Lists
by Powell's Staff, June 3, 2020 9:05 AM
In the spirit of keeping things close to home, we would like to (re)acquaint you with seven phenomenal Portland writers whose work explores themes of gender, sexuality, queerness, and community. The works below encompass short stories, novels, poetry, memoir, and humor, and in unique ways expand the reader’s notions of love, selfhood, and family.
I Loved You More
by Tom Spanbauer
Tom Spanbauer is a legendary writing teacher in Portland, and a wonderful novelist whose emotionally rich work explores identity and relationships. I Loved You More is a classic love triangle that centers queer experience. In Doug’s words, “Just when Tom Spanbauer's novel fills you with despair, it picks you up with an absurd, dark humor. Reach for this book if you want a slow, meaty read where you can savor the quirky spoken feeling of the narrator's voice. Read it if you want to hear the lie that tells the truth. If you want to live in the thoughts and pain and discovery and selfishness and generosity of the storyteller.”

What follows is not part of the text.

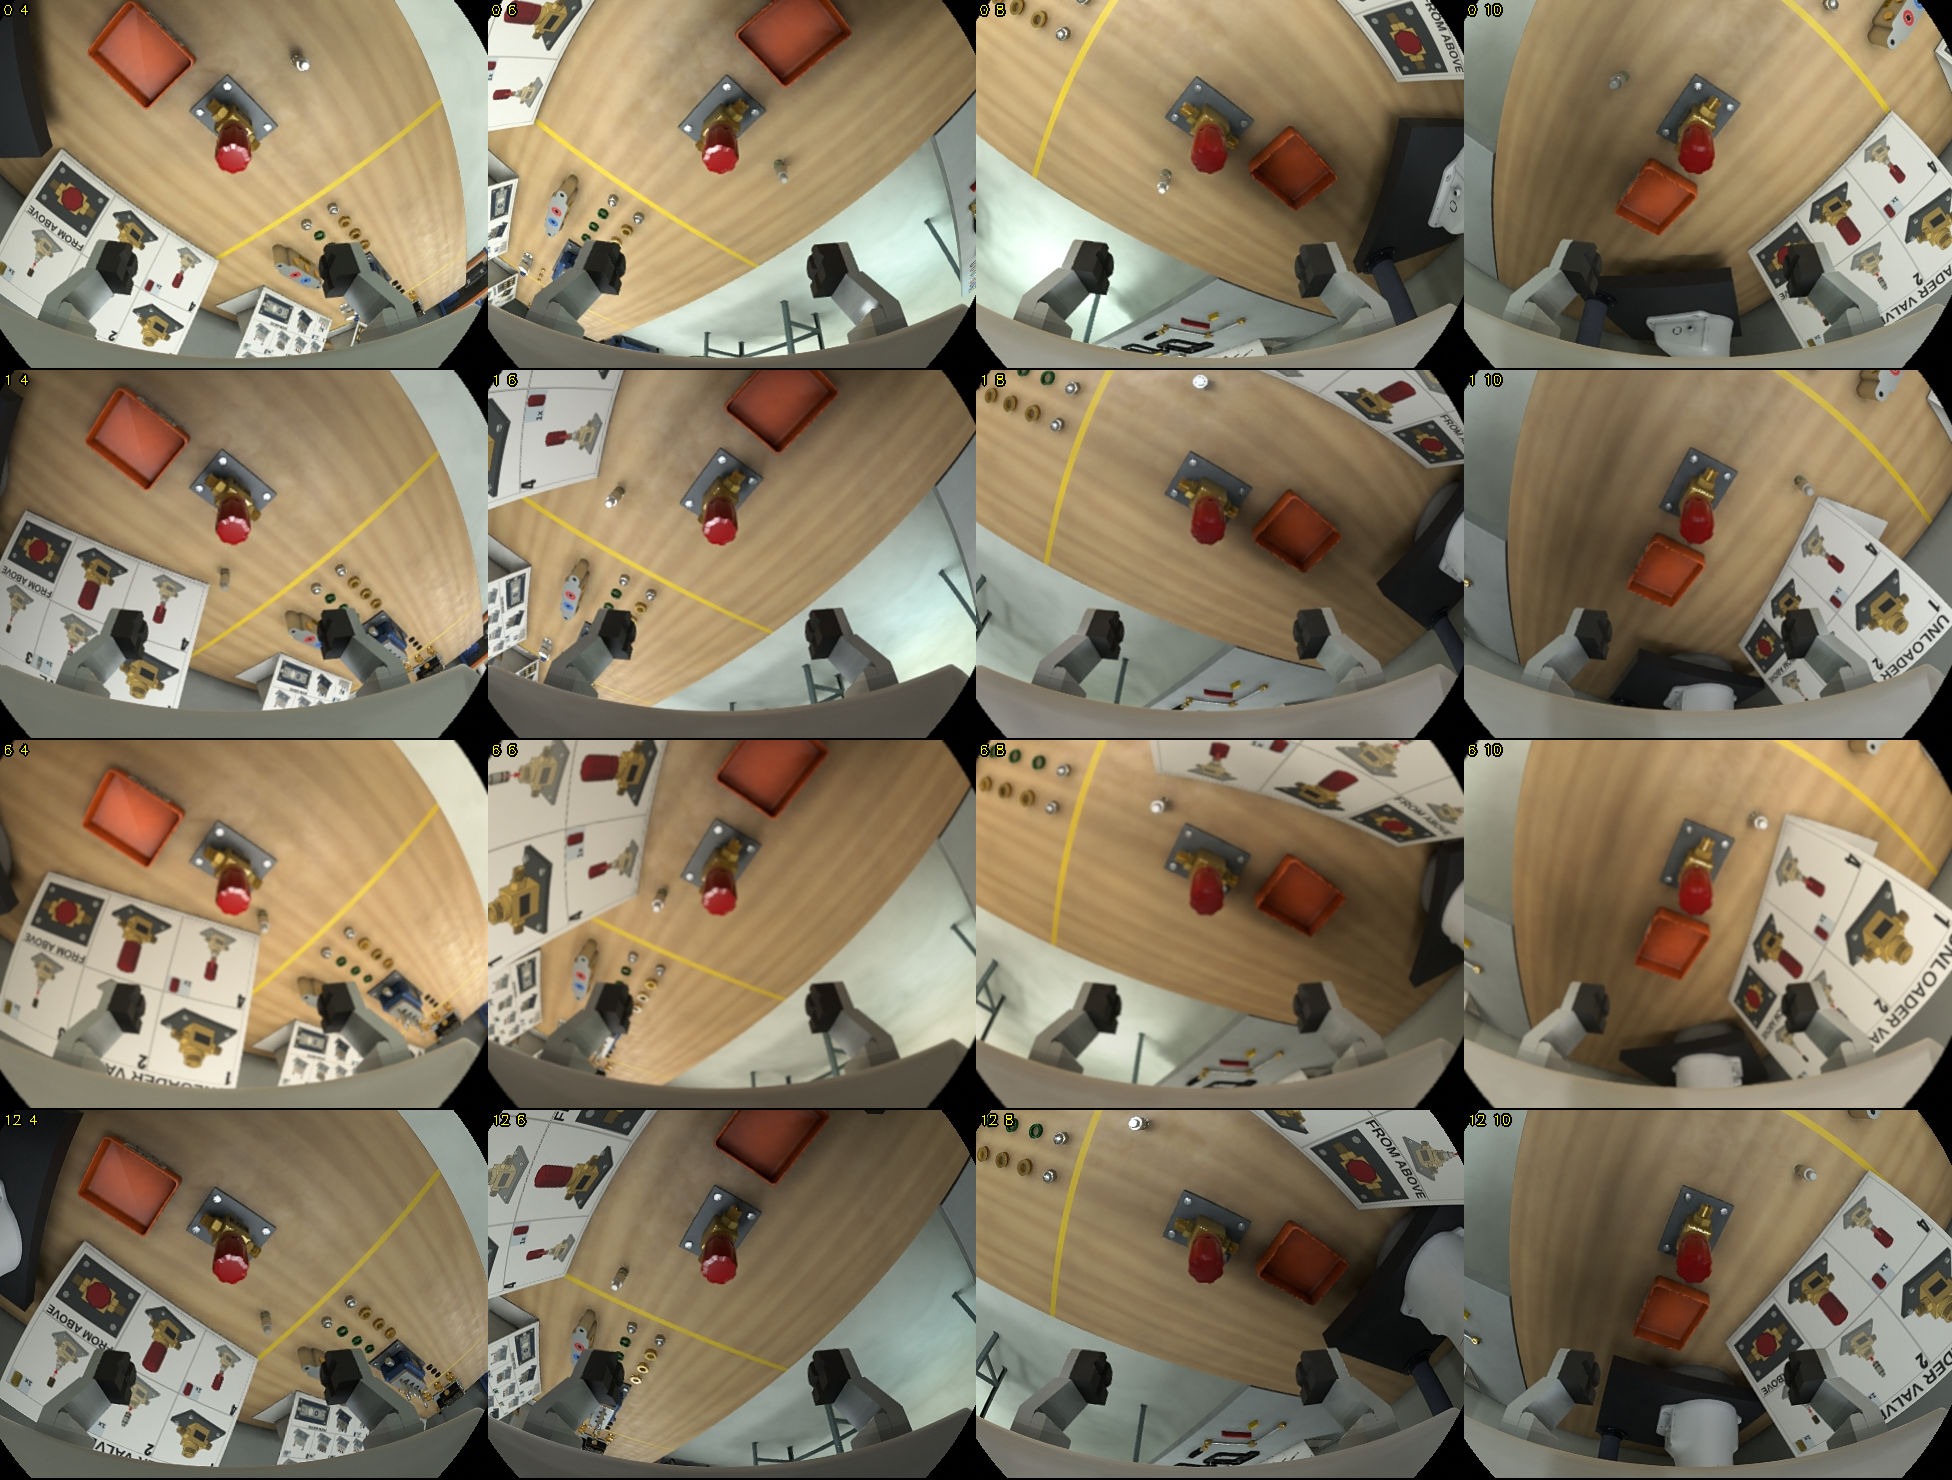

Naked: The Rhythm and Groove of It. The Depth and Length to It.
by Nastashia Minto
Local writer Nastashia Minto’s debut, Naked: The Rhythm and Groove of It. The Depth and Length to It., uses poetry and memoir to explore the ways her identity emerges from a confluence of queerness, sexuality, trauma, love, race, faith, and family history. Minto is as good as her word, crafting pieces that bare both her life’s triumphs and moments of terrible fear with candor and a heart-thumping rhythm, at times veering into the cadence and excitement of slam poetry.
The Remnants
by Robert Hill
Gigi writes, “It’s tea time for two of the three remaining residents of New Eden. He’s 99, she’s about to turn 100. Heading their way, hoping to break up this tea, is the third human still standing in this strange, isolated town, himself a spry 89 years old and carrying with him the deep secret he’s been holding all his adult life. Robert Hill’s marvelously bizarre tale is full of rollicking weirdness, quirky characters with names like Brisket Whiskerhooven and Remedial Bliss — and some of the best, most brilliant wordsmithing I’ve ever read. But though I could joyfully swallow this book whole for the writing alone, Hill’s voice-magic and humor never get in the way of — and in fact somehow enhance — the deep-down humanness and sadness and beauty of the story. The Remnants is truly a book unlike any I’ve read before.”
Verge
by Lidia Yuknavitch
Lidia Yuknavitch is a one of the Powell's staff's favorite writers. It’s not just that she's lovely to work with, or that her writing is emotionally gripping; she is adored because her narrative flights into the dark, vulnerable corners of consciousness are powered by a wingspan broad enough to sweep the most marginalized voices into the centers of her stories. In Verge, her latest work, Yuknavitch focuses her attention on adults and children whose bodies and labor have been coopted and corrupted by capitalism, patriarchy, and complacency. It’s a collection that speaks to the present moment, combining a raw mix of the fury and darkness many people are feeling with the creativity and radical kindness we already possess, and can use to lift our communities out of crisis.
Being
by Zach Ellis
Ellis’s chapbook, published by local indie press Future Tense Books, is a powerful memoir about coming into self as a trans man. Being explores transitioning, fatherhood, sexual violence, and authenticity in a quick read that is poetic, candid, and brave.
Fetch
by Nicole Georges
Nicole Georges is an award-winning graphic memoirist and professor whose latest book, Fetch, is the hilarious and poignant coming-of-age story of the teenage Nicole and her tiny, terrifying Corgi-Shar-Pei mix, Beija. Beija misbehaves (a lot), but as she and Nicole navigate adulting and the Portland punk scene, she provides new levels of comfort and stability for her young owner, bringing her community and a new understanding of home. If you’re into comics, animals, memoir, bildungsroman, or the bygone years of punk Portland, Fetch should be at the top of your summer reading list.
Field Theories
by Samiya Bashir
We had to sneak this staff favorite onto the list, even though it meant missing the graphics deadline. Using the language of thermodynamics, Reed College professor Bashir crafts challenging, visually inventive poems that combine scientific vernacular (radiation, probability, blackbody, curves, coronagraphy) with folklore (John Henry) and contemporary issues to examine the ways the Black body is and has been interpreted by American society, and to subvert dominant interpretations. Field Theories is an extraordinary work, whose formal and linguistic complexity invite endless rereadings.